What is a Keva (career) pension?

Keva ("permanent service") means signing on as a career soldier — a paid NCO or officer — beyond mandatory service. Career soldiers earn a military pension. Because career soldiers can retire relatively young (the lowest retirement age has been around 42), the pension functions as an early, long-duration annuity, with a bridging arrangement until the statutory civilian retirement age. The exact entitlement depends on rank, years of service, final salary, and which pension track you fall under.

What changed in the 2004 pension reform?

Israel moved career personnel from an older "budgetary" pension (paid directly from the state budget as a percentage of final salary) to a "cumulative" / funded pension (a contributory pension fund, like the civilian reform). Personnel who joined career service before the ~2004 cutoff generally remain under the older budgetary track; those who joined after fall under the cumulative track. A "bridge" pension mechanism covers the gap between early military retirement and the statutory retirement age. Which track applies to you depends on your enlistment date — confirm it with the IDF Personnel Directorate.

Where do I check my exact military pension?

Exact figures are not published in a single public table. Check directly with the IDF Personnel (Manpower) Directorate and the Israel Ministry of Defense. Conscript discharge benefits are handled by the MoD Department for Discharged Soldiers and Reservists. For service-related disability pensions, the National Insurance Institute (Bituach Leumi) and the MoD rehabilitation branch are the authorities. Your enlistment date and pension track (budgetary vs. cumulative) determine the actual entitlement.

Official Sources — Where to Get Your Exact Figures
Israel Ministry of Defense

The defense establishment that administers military service, career personnel, and discharged-soldier benefits.

mod.gov.il/en
MoD — Department for Discharged Soldiers & Reservists

The authority for conscript discharge grants, the deposit fund, and education/reintegration benefits.

mod.gov.il · Discharged Soldiers
IDF Manpower (Personnel) Directorate

Manages career (Keva) service and is the authority to confirm your pension track and exact entitlement.

idf.il · Manpower Directorate
National Insurance Institute (Bituach Leumi)

Authority for service-connected disability pensions for soldiers — a separate system from the career pension.

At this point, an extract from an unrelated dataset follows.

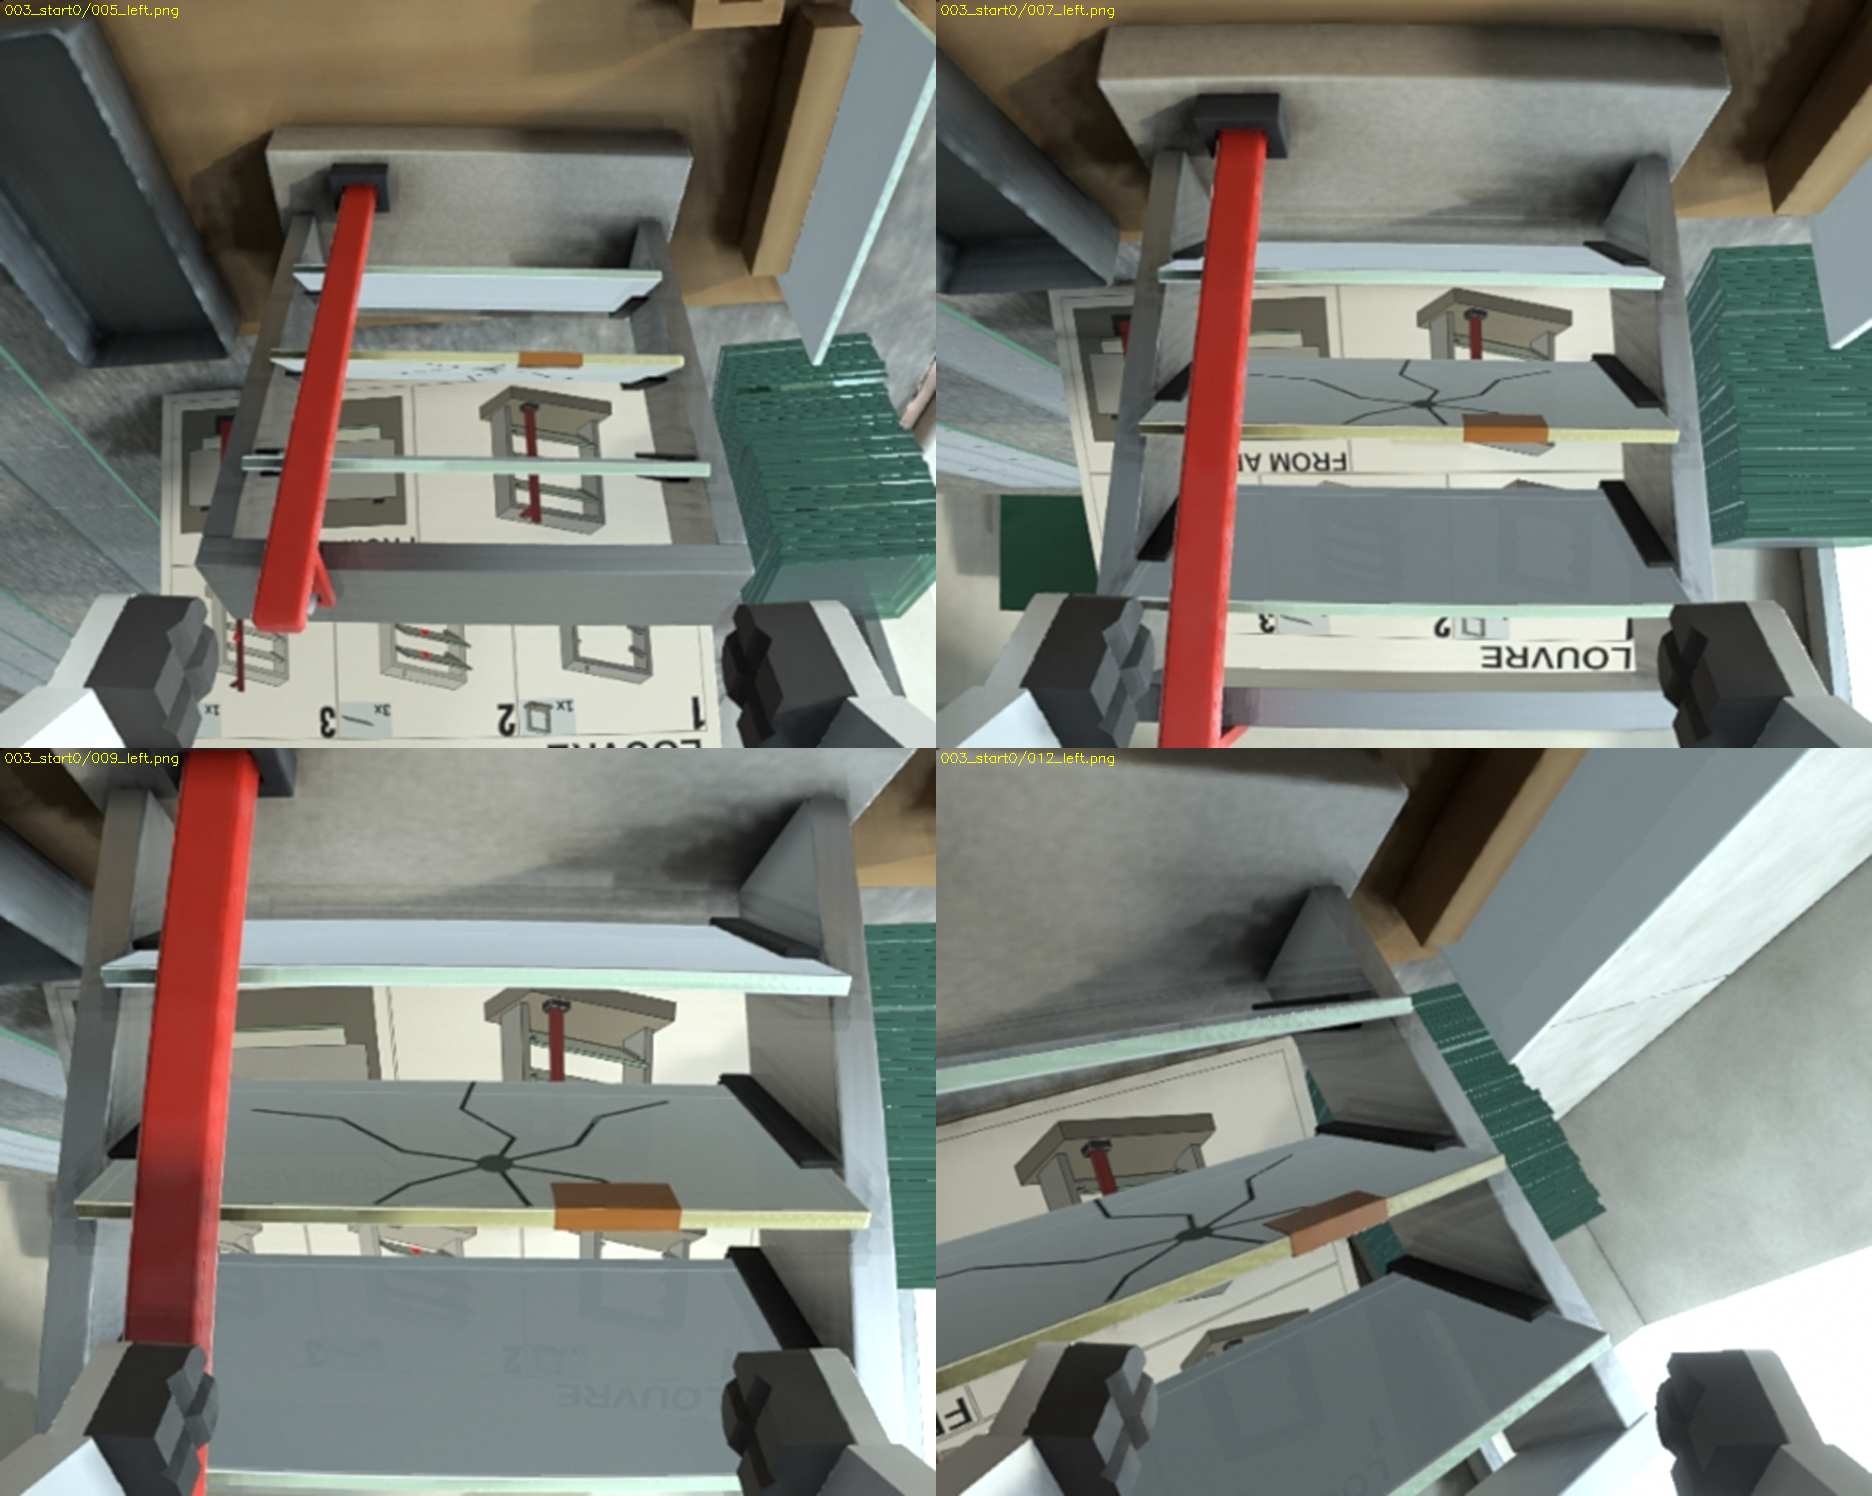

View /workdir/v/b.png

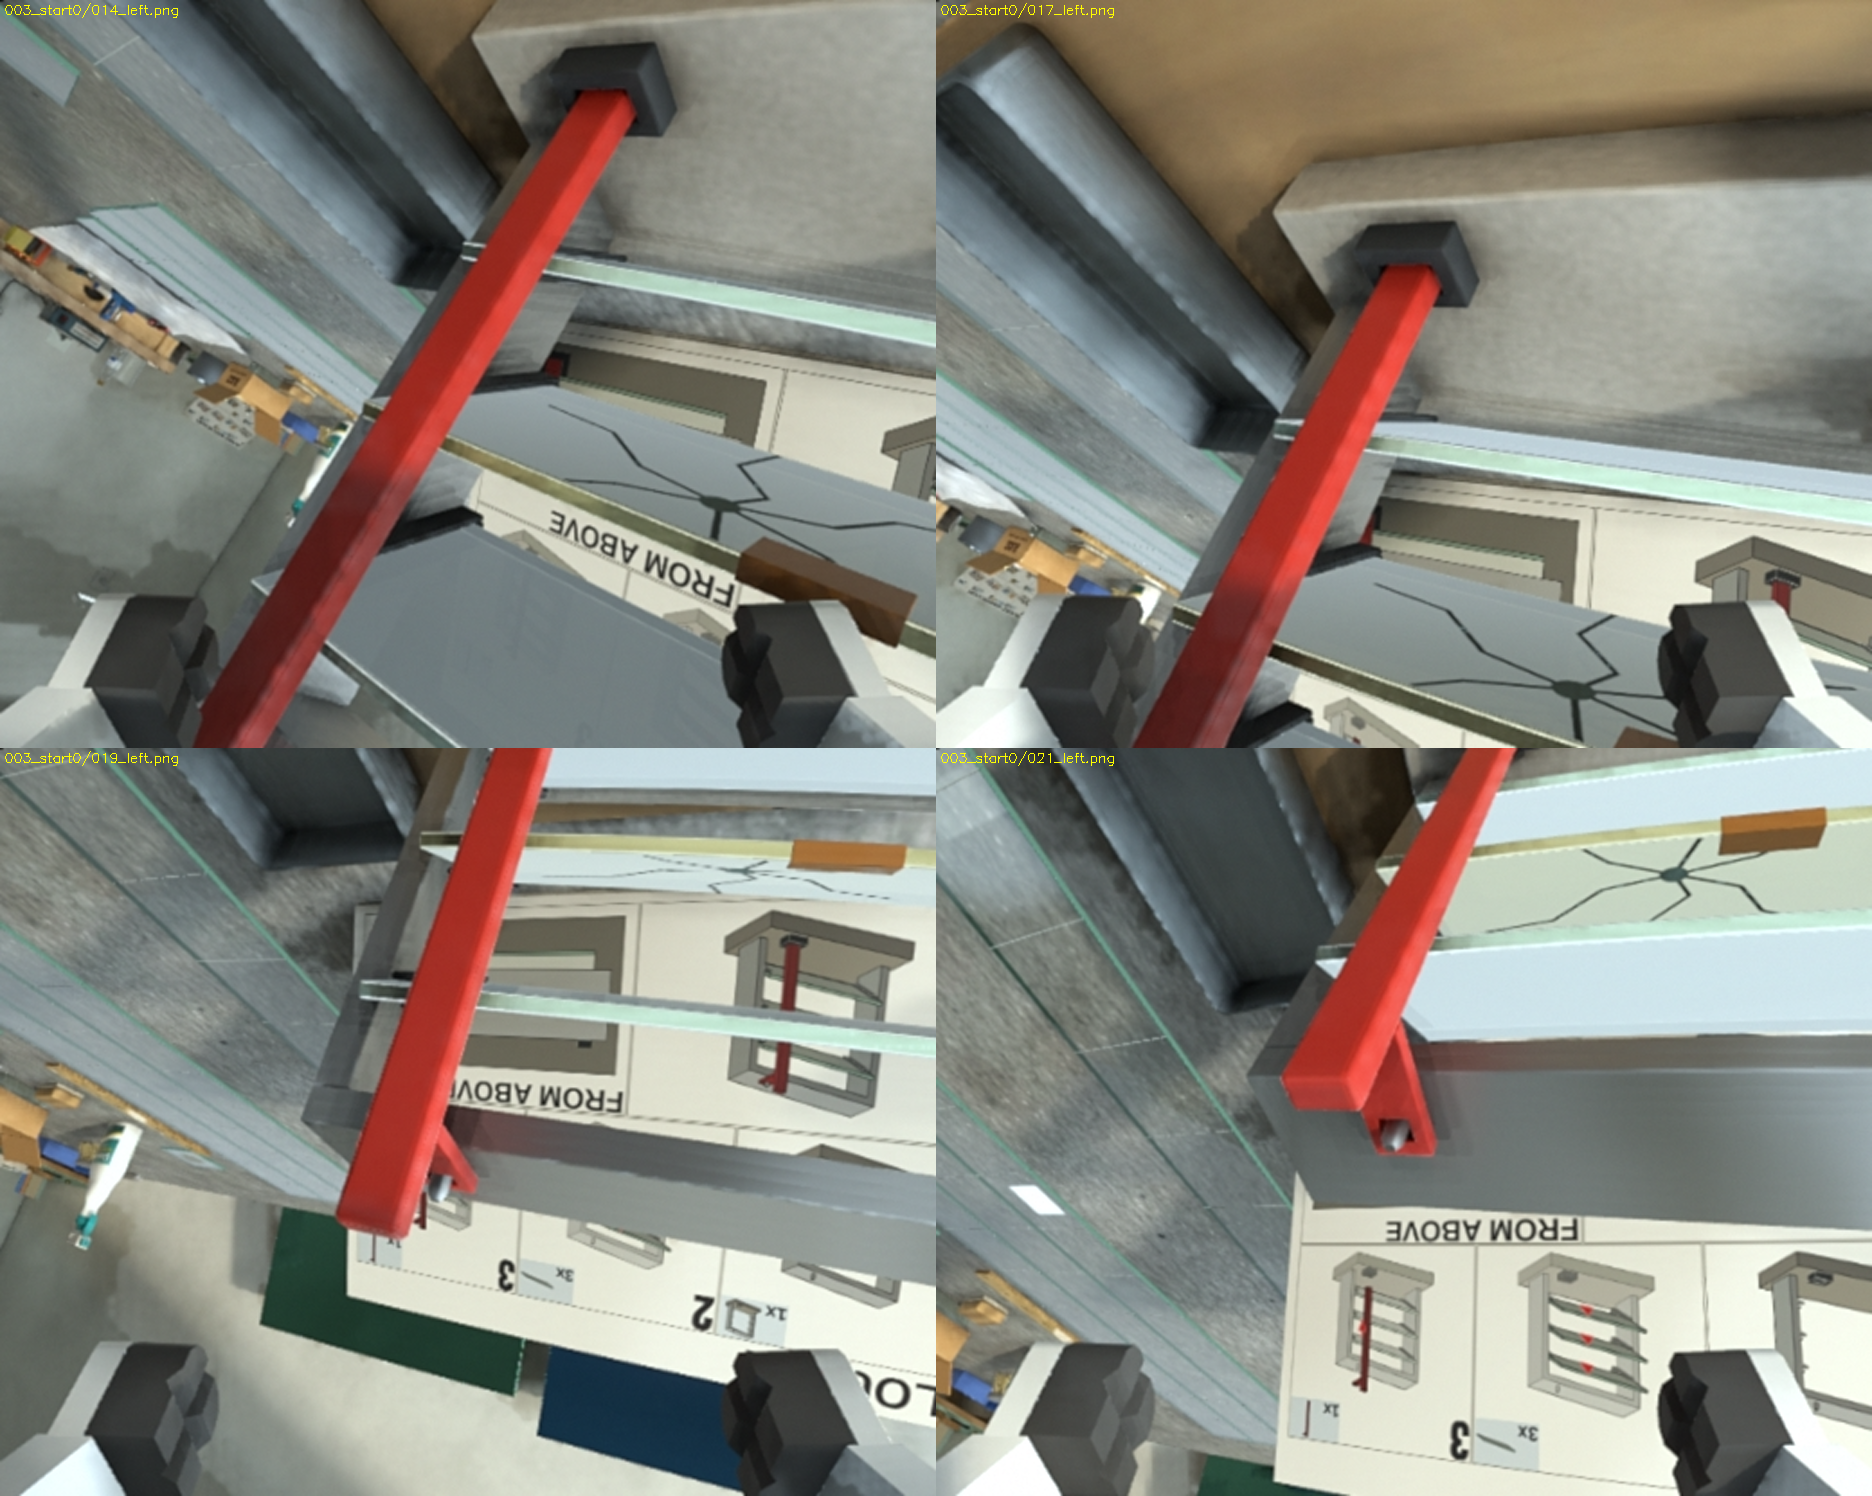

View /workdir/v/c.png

btl.gov.il · Soldier Disability
Sourcing & Method

Structural facts grounded in: Israel Ministry of Defense — Department for Discharged Soldiers & Reservists (mod.gov.il); IDF Manpower Directorate (idf.il); the published “Pensions in Israel” overview (budgetary vs. accumulative pension and the ~2004 reform / bridge-pension mechanism); and analytical reporting on IDF compensation (INSS, “Salaries, Compensation, and Benefits in the IDF”; Israeli press on the ~42 retirement age and bridging pension to statutory retirement age 67). This guide intentionally omits precise pension percentages and amounts. Israel does not publish them in one place; the ~2004 cutoff is approximate. Verify your specific entitlement with the IDF Personnel Directorate and the Ministry of Defense.